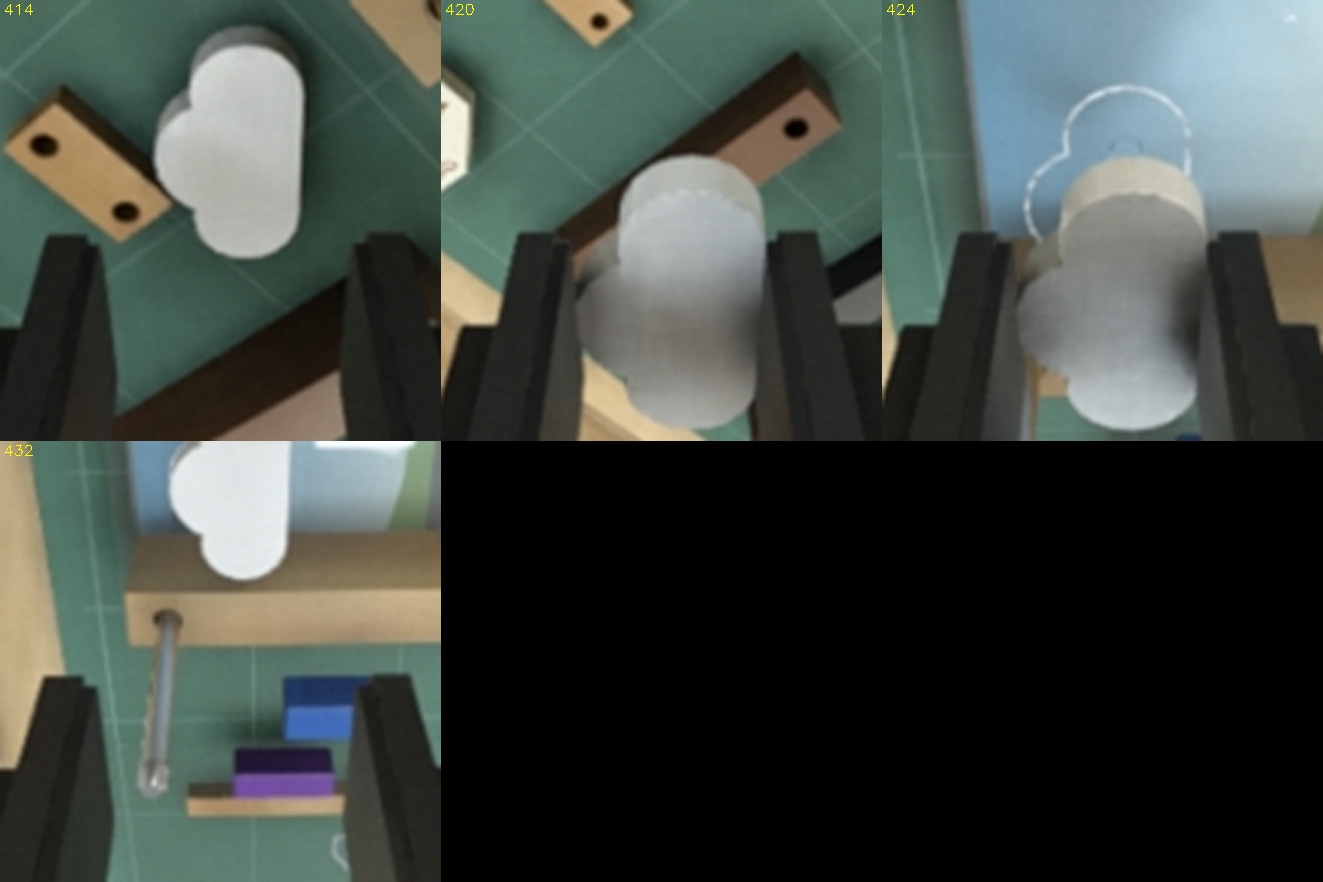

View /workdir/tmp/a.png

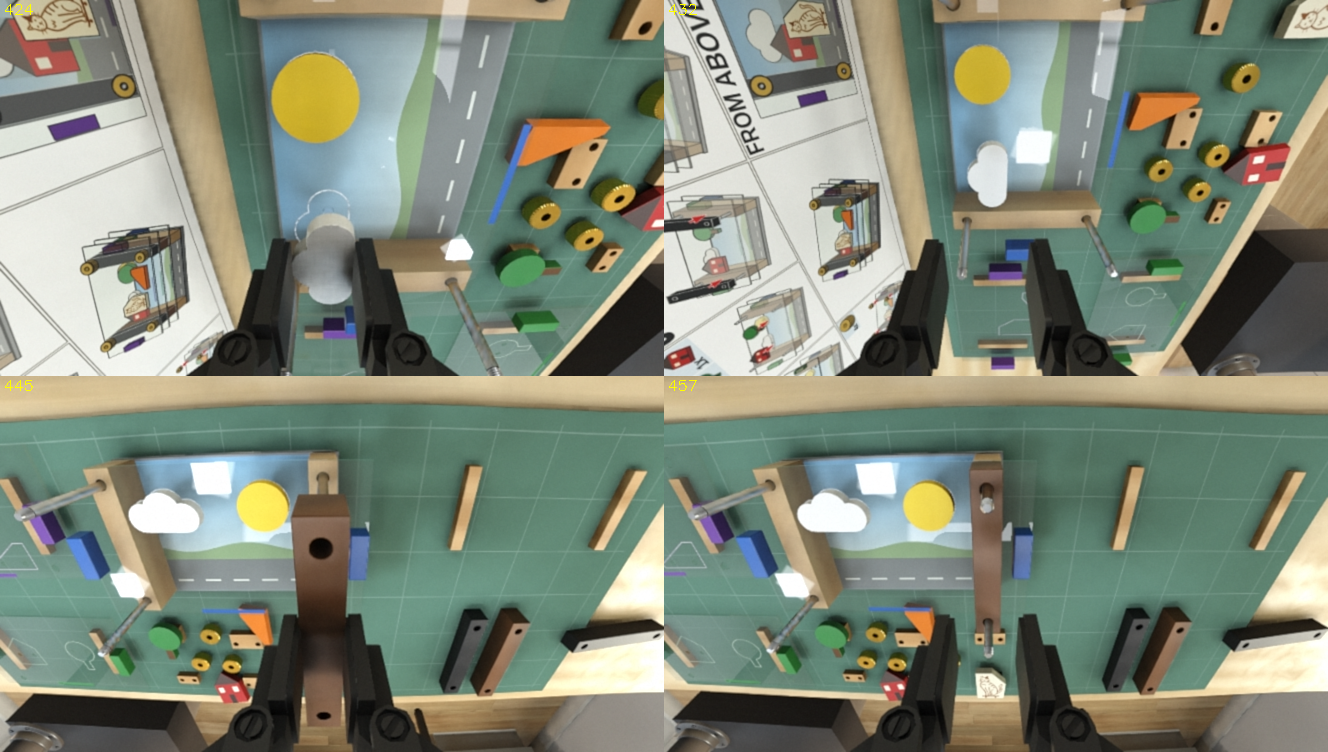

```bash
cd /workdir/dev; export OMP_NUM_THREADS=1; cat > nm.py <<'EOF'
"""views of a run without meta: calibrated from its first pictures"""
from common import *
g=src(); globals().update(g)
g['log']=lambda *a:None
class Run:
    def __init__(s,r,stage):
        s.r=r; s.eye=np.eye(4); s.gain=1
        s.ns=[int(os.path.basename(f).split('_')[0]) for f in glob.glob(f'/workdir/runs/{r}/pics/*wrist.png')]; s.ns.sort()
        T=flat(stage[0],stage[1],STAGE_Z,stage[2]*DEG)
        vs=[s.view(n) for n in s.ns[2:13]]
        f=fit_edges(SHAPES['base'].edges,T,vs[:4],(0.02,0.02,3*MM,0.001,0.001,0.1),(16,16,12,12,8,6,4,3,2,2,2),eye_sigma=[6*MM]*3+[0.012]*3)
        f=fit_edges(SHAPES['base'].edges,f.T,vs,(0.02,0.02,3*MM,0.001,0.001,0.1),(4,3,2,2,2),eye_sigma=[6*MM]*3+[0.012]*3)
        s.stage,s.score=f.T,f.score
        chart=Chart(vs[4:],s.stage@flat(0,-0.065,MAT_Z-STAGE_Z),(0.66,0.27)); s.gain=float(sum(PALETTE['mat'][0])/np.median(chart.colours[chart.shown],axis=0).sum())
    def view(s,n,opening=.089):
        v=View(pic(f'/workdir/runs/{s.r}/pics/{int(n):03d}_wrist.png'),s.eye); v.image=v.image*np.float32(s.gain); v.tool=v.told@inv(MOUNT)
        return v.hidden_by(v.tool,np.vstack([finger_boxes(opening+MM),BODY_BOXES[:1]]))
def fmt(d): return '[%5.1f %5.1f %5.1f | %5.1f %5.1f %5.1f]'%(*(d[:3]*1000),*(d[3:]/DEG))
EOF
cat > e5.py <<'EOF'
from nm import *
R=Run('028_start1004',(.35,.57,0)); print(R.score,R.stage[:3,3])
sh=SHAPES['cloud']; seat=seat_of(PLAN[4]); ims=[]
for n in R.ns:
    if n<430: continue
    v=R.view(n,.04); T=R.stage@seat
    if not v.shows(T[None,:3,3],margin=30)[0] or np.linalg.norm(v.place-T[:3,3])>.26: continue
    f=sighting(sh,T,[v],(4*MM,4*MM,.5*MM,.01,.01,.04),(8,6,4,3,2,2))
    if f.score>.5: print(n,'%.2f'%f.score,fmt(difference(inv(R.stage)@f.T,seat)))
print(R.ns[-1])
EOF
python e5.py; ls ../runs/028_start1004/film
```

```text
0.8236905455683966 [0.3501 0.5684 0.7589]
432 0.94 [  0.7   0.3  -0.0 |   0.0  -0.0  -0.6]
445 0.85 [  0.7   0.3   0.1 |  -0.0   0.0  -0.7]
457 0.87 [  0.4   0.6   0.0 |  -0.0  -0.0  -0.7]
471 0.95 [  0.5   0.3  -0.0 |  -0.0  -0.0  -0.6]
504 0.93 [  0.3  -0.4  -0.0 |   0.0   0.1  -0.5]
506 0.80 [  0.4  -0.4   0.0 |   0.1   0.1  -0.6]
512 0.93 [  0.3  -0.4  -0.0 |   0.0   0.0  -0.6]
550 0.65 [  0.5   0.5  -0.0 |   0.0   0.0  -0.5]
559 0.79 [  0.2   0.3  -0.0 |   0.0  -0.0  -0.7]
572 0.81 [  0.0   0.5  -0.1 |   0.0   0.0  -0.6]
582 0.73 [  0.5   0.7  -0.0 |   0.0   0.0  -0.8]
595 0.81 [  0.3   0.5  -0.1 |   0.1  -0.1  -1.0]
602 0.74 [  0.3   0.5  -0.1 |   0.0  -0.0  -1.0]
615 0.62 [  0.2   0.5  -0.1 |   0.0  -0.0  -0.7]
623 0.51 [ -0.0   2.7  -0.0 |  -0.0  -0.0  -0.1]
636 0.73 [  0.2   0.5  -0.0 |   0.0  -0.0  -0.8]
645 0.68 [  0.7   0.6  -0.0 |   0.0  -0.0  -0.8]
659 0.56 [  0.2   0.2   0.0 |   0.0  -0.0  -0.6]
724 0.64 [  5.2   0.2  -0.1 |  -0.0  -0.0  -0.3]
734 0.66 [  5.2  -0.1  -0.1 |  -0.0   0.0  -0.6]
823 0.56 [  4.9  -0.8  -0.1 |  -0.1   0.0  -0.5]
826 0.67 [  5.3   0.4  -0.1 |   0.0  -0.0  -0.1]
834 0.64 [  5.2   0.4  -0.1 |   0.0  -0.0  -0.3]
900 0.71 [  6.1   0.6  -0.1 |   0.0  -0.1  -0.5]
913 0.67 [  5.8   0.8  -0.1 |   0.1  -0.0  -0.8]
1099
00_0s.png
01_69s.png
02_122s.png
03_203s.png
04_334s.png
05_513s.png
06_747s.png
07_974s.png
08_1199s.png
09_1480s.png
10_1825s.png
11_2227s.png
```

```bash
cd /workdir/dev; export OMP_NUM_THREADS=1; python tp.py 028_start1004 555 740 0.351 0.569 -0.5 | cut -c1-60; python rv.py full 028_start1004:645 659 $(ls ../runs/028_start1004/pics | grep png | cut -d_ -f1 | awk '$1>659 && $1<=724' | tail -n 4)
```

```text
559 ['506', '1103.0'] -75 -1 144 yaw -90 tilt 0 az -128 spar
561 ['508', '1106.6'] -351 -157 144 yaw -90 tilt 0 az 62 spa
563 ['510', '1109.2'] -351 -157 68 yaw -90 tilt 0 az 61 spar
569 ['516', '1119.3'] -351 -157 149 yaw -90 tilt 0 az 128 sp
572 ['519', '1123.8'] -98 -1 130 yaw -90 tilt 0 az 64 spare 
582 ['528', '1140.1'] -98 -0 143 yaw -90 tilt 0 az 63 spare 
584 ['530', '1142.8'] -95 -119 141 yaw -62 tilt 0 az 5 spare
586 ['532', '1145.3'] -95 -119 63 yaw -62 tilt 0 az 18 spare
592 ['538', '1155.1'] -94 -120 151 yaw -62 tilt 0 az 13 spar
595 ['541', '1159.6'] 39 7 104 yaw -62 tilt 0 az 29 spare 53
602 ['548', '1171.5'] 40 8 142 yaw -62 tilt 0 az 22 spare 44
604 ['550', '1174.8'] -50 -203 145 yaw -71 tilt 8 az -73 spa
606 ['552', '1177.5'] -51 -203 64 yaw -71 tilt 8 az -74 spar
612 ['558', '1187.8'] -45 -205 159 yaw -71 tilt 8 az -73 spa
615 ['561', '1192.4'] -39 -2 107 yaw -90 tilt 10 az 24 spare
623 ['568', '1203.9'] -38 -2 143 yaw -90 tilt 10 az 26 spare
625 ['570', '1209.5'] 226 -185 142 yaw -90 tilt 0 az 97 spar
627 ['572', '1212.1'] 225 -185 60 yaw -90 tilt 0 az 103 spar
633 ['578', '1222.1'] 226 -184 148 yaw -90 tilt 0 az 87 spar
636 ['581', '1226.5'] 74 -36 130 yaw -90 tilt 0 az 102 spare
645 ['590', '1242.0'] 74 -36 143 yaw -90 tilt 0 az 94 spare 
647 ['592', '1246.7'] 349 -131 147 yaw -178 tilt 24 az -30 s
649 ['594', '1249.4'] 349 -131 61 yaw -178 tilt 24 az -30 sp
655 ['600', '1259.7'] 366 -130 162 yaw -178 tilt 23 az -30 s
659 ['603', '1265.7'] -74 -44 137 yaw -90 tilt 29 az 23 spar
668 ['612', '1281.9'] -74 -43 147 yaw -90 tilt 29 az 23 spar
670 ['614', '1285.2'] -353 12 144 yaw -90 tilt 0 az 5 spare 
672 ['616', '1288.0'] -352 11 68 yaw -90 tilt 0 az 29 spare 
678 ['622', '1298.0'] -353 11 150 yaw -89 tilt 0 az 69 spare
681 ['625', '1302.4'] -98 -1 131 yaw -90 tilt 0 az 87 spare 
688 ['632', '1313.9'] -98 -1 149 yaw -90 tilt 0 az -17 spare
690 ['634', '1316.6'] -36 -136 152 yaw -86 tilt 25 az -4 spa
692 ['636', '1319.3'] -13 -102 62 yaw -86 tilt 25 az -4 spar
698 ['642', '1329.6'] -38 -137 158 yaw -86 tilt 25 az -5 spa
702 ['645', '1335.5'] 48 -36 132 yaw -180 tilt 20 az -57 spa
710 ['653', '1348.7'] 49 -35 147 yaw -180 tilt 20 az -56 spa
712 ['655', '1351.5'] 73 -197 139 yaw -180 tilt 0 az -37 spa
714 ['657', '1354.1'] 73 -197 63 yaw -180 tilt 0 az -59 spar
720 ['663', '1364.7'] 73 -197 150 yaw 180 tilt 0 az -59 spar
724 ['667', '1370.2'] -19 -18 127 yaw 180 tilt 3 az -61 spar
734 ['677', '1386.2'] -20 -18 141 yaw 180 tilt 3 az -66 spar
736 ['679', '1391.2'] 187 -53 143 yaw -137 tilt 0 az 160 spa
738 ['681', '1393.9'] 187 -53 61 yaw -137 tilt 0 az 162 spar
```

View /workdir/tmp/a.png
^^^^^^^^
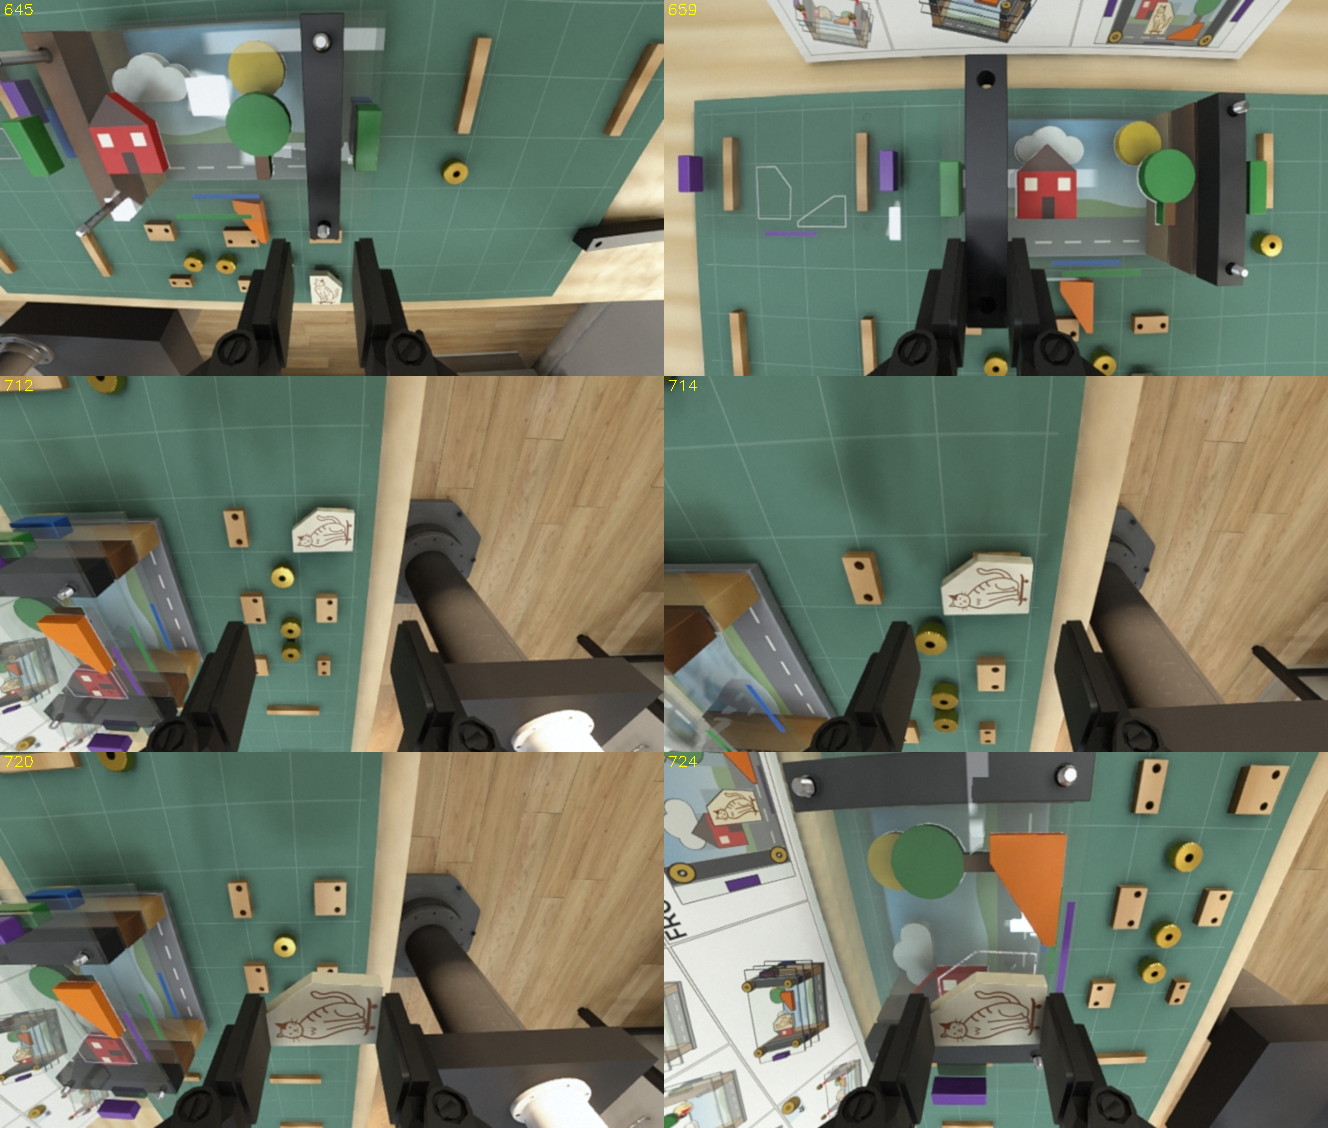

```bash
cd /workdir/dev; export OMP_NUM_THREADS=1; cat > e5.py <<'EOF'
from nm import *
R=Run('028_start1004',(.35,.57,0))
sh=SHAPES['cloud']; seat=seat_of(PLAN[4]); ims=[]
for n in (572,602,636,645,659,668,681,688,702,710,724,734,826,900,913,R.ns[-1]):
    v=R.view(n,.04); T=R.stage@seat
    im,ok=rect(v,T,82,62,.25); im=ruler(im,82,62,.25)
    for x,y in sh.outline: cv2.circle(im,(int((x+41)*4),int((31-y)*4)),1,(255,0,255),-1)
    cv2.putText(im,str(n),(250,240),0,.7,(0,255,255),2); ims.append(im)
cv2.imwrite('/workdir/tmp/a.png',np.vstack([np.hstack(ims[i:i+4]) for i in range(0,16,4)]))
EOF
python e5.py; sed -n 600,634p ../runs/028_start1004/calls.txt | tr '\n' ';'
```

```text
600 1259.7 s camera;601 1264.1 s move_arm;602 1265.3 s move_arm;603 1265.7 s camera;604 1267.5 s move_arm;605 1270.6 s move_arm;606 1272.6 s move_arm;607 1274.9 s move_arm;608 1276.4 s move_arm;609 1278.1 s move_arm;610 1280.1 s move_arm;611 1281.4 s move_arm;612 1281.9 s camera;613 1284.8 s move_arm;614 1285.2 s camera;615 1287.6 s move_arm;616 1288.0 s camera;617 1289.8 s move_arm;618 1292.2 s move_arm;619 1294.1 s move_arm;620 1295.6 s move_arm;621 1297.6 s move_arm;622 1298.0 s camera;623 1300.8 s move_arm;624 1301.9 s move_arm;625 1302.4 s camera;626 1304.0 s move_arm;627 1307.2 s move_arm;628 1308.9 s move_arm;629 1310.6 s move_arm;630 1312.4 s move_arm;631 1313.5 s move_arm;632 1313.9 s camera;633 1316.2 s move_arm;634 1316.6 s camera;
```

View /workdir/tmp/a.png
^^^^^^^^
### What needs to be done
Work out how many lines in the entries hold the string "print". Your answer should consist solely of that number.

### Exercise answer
3